I own a 7 room lodging house, that I rent to student tenants.

I'm 22 and look like i'm 17 (i wear braces lol).

My tenants have a tendency to ignore what I say to them completely.

They don't take the garbage to the curb ever they just let it pile up outside. 7 people's garbage piled on the porch is pretty disgusting. I'm in Ontario Canada and can't ask for a damage deposit, which i could then threaten to keep.

Other problems I have with tenants. They waste utilities A LOT. Like last summer when I was in Europe and the toilet leaked for a month I found out after my hydro bill skyrocketed! By the time I got back they were moving out.

This year's tenants run the furnace in 16celsius (60 fahrenheit) weather when there is nobody at home. (i know this cuz i dropped by one day for a fire inspection at noon and the furnace was on)

They leave their air conditioners (window units) on when they aren't at home.
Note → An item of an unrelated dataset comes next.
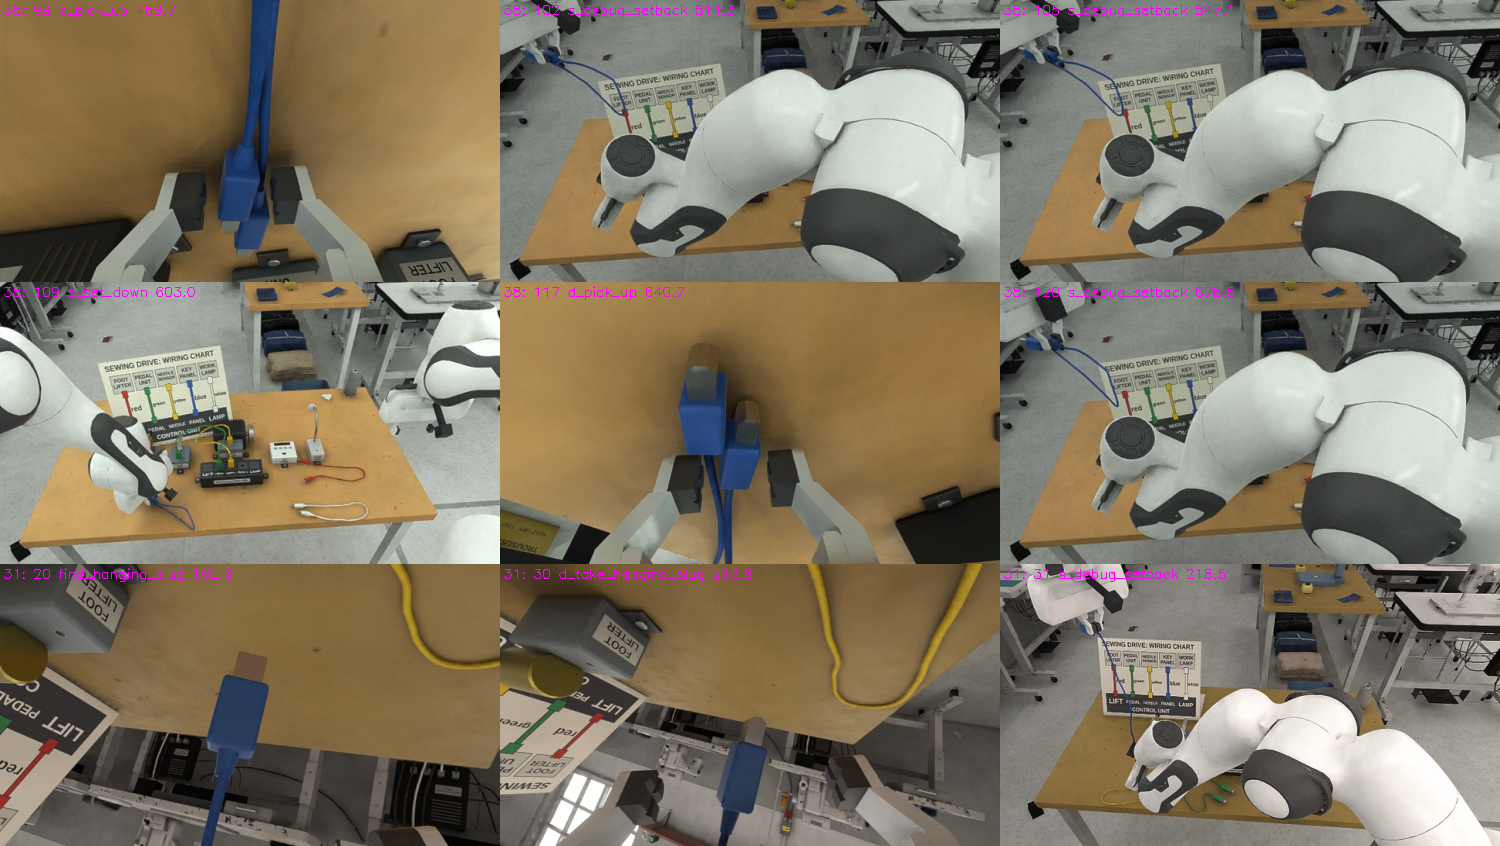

They never shovel the sidewalk and I end up getting fined $500 by the city if i don't do it.

I feel like my hands are tied when it comes to dealing with tenants. I estimate if i could cut down on their expenses I could make an extra 100 a month in cash flow.

Note I turned off their furnace 2 weeks ago then today they complained it was cold (it was temps dropped). I found out its against the law to turn off their heat.

Please give me some advice for dealing with tenants. How do I enforce rules upon tenants if there are no laws for them and I can't get a security deposit to withhold.